The operative provision of this contract provided as follows:
Section 2. The Employer and the Union agree that all matters desired by either party have been presented, discussed and incorporated herein or rejected. Accordingly, it is agreed that for the life of this Agreement each party voluntarily and unqualifiedly waives the right and each agrees that the other shall not be obligated to bargain collectively with respect to any subject or matter, whether or not referred to in this Agreement. (Emphasis supplied.)

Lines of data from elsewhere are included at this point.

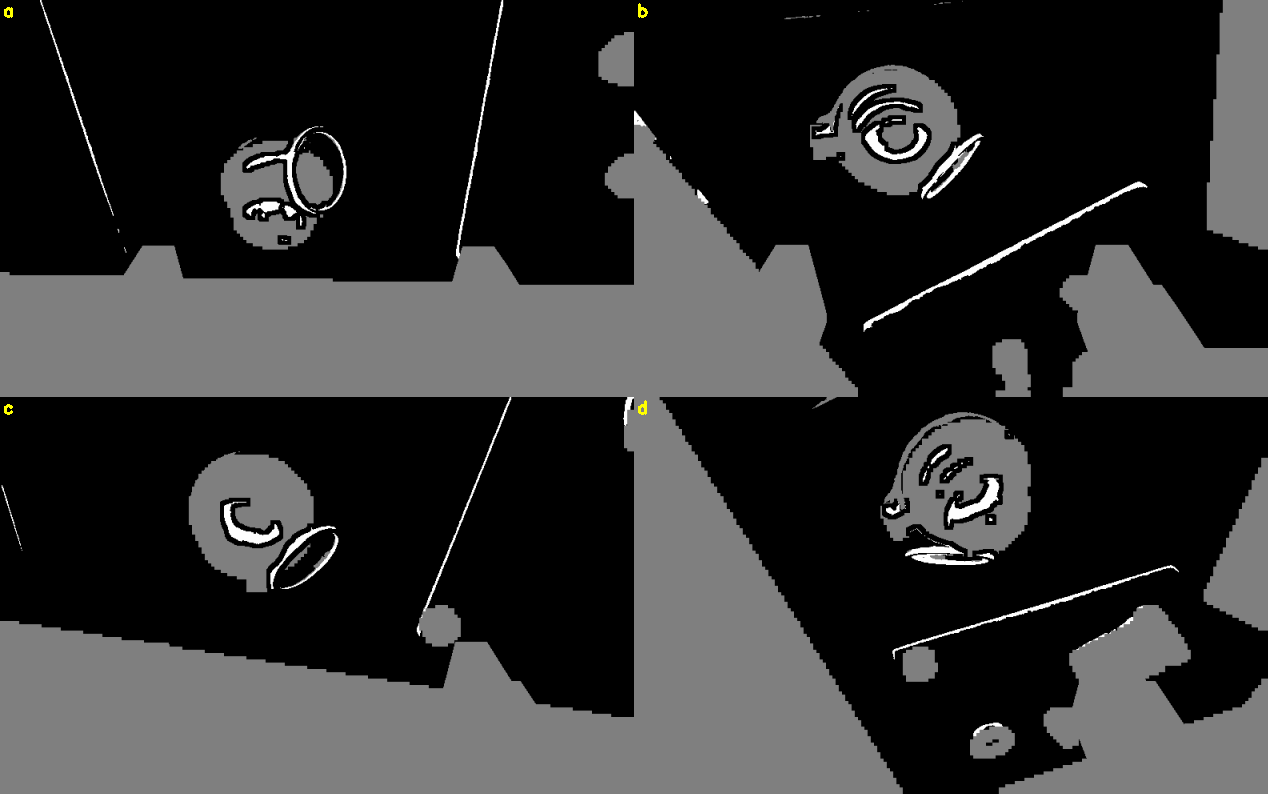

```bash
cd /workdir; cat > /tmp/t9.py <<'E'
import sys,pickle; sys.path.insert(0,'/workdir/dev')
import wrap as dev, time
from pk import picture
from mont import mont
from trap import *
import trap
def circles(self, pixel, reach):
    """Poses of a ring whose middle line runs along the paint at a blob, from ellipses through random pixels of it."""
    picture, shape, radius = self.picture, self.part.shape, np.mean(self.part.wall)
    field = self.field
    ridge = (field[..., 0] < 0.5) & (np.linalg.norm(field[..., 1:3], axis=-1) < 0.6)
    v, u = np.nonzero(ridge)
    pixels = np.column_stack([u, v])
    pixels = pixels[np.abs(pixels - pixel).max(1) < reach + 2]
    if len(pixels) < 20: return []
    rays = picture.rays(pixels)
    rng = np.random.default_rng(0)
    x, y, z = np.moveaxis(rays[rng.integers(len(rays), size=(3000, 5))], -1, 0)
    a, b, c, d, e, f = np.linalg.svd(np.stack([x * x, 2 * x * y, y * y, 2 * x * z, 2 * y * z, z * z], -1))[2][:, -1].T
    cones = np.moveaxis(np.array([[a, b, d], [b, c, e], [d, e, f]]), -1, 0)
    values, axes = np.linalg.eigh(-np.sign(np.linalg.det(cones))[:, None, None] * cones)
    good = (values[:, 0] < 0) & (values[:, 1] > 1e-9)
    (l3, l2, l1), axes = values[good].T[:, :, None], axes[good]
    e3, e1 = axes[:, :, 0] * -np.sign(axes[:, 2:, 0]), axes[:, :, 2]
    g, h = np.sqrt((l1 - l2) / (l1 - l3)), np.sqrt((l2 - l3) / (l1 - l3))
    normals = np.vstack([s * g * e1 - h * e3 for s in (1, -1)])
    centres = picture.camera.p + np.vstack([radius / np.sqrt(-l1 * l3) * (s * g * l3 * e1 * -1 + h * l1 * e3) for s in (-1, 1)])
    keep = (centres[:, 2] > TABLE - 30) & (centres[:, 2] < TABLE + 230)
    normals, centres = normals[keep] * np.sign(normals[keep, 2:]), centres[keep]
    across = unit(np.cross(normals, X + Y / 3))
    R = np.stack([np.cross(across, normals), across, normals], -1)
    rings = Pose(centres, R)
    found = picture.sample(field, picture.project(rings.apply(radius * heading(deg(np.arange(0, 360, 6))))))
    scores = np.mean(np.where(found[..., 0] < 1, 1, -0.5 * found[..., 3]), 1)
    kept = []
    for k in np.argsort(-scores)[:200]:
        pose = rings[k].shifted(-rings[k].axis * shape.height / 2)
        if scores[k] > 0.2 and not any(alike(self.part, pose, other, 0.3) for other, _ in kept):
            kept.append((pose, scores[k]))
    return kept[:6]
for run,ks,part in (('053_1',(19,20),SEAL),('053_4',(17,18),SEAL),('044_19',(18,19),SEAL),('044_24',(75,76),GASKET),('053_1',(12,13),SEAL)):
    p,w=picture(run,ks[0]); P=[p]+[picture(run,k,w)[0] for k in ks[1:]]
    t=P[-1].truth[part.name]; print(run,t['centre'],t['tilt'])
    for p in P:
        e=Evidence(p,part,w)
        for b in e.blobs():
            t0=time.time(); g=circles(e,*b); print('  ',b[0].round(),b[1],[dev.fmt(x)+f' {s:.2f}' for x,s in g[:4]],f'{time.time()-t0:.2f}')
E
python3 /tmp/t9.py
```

In N.L.R.B. v. Southern Materials Co., 447 F.2d 15 (4th Cir. 1971), the Fourth
Circuit found the following clause to be a “clear and unmistakable” waiver of the union’s right to negotiate about Christmas bonuses. The clause in Southern Materials stated (at 17):
The Company and the Union, for the life of this Agreement, each voluntarily and unqualifiedly waives the right, and each agrees that the other shall not be obligated to bargain collectively with respect to any subject matter referred to or covered in this Agreement, or with respect to any subject matter not specifically referred to or covered in this Agreement. 447 F.2d at 17.
There is no difference of consequence between the waiver clause presented here and the waiver clause before the court in Southern Materials.
As stated, there is nothing in the surrounding circumstances that could be interpreted as a waiver of this waiver provision. It is without dispute that Pepsi-Cola had no knowledge of this practice of Hartman of paying a Christmas bonus when Pepsi-Cola bought this business and adopted this collective bargaining contract which did not mention bonus, in February of 1977. Pepsi-Cola did, in adopting this contract, verbally assure that compensation of employees would continue as under Hartman, but it obviously meant the compensation set out in the contract would be paid. Pepsi-Cola did receive some incorrect information about the bonus from Hartman, as before stated, in May of 1977 and did not consult with the Union about it. But the only effect this could have possibly had on the rights of these parties would be to create a waiver of its contract right not to pay the bonus. It could not effect a waiver of Pepsi-Cola’s contract right not to bargain with respect to the bonus.
Even if the Board were correct in determining that Pepsi-Cola was guilty of an unfair labor practice in failing to bargain with respect to the bonus, it is doubtful that it had the authority to, in effect, adjudicate *1178the obligation of Pepsi-Cola to pay the bonus (see C & C Plywood Corp., supra, 385 U.S. at 428, 87 S.Ct. at 564) rather than to order Pepsi-Cola to bargain. In any case, the Board exercised some overkill when, in spite of Pepsi-Cola’s strong position, it ordered Pepsi-Cola to pay the 1977 bonus rather than to bargain with respect to it and when, in spite of the fact that the parties had settled the bonus issue as to future years, it ordered Pepsi-Cola to bargain as to future years.
For these reasons, I respectfully dissent and would deny enforcement.